Delta H = Delta E + PV
The difference between delta E and delta H is the gas volume change. Volume will not equal zero when 1) chemical or physical change to number of moles of gas. 2) heat or cool gas causing temp change
If the number of moles increases, the volume increases, making the work done by the system via expansion, resulting in a positive volume change. Pv is positive.
If the number of moles decreases, the volume decreases, making the work done onto the system via compression, resulting in a negative volume change. PV is negative
When heating ideal gas at constant pressure, some added heat raises the temperature of the gas, some does work on surroundings.
At constant pressure, DeltaE=qCDeltaT. Molar heat capacity = 3/2 R.

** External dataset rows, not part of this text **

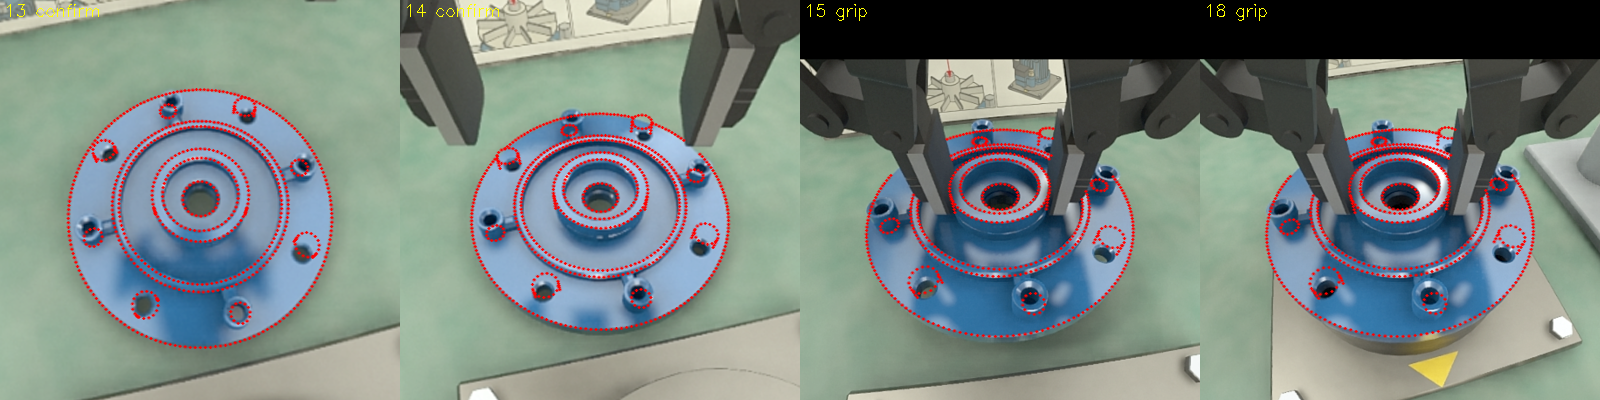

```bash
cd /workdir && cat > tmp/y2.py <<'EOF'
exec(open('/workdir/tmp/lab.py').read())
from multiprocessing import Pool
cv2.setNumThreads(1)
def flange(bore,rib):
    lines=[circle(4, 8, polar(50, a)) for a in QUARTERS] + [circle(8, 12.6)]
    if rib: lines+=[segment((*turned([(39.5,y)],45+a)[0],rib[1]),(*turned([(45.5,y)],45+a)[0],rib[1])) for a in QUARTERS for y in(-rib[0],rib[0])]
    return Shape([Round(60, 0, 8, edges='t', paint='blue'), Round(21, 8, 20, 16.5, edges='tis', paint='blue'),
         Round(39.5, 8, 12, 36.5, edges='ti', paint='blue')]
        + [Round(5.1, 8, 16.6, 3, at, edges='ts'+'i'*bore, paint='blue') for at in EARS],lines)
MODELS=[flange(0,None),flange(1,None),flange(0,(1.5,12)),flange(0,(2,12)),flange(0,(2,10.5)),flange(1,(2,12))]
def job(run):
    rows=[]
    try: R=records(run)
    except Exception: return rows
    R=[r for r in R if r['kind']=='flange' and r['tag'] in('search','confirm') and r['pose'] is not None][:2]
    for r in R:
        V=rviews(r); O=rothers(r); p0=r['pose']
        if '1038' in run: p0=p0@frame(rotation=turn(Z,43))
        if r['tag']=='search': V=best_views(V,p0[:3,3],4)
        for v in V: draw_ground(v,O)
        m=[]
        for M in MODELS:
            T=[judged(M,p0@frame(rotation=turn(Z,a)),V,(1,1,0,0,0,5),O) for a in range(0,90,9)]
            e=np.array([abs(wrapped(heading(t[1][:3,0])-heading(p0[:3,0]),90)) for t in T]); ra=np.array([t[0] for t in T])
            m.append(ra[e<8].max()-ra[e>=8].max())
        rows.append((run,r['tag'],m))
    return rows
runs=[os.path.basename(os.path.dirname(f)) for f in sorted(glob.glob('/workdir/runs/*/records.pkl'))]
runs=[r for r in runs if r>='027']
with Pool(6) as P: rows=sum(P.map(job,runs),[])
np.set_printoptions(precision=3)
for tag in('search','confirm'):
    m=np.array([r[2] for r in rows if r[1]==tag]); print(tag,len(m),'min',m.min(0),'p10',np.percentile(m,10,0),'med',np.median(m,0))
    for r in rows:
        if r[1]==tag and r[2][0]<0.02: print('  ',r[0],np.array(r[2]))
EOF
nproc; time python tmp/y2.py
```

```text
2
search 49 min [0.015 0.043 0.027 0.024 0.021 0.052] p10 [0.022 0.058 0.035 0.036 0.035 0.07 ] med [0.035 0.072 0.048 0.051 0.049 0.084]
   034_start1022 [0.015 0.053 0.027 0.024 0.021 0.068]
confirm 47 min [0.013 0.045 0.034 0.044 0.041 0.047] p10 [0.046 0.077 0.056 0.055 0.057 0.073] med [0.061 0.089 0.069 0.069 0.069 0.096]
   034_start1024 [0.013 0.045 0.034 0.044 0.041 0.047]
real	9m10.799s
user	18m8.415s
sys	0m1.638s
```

q at constant pressure for ideal gas = 5/2 RDeltaT
Heat capacity of polyatomic gases: internal motions and translations like vibrational and rotational modes. Have larger Cv and Cp than monoatomic gases because greater internal kinetic energy. Weakly temperature dependent. Cp = Cv + R still true.
Under ideal conditions, Cv of gas = 3/2 R, Cp of gas = 5/2 R
Under constant pressure, some E is lost in vibrations/kinetics so change in temperature is less because gas is doing more effective work.
Solid and liquid heat capacities more complicated because of interactions between molecules. Different phases --> different heat capacities.
Calorimetry: experimental measure of heat flow in a system under constant pressure. Water is usually the surroundings. Reaction is the system.
Adiabatic: a process in which no heat is transferred into or out of a system, and the change in internal energy is only done by work. q=0, internal energy maximized
Hess' Law: DeltaH for overall process is sum of individual enthalpy changes for each step. Can be used for changes in other path independent state functions,
Modifications for Hess' Law: if moles are different, multiply value. if the reaction needs to be flipped, change the sign.
Standard States: when enthalpy change is measured, specify conditions for consistency. Tabulated values assume: gases at 1.00 atm pressure. Solids and liquids: pure substance. Solutes in solution: 1 M concentration. Temperature: 25 C or 298.15 K. Assuming that the volume and pressure are constant in measurements of enthalpy.
Standard Enthalpy of Formation: the heat given off or absorbed when elements in their most stable state combine to form one mole of a compound. Measured at standard state.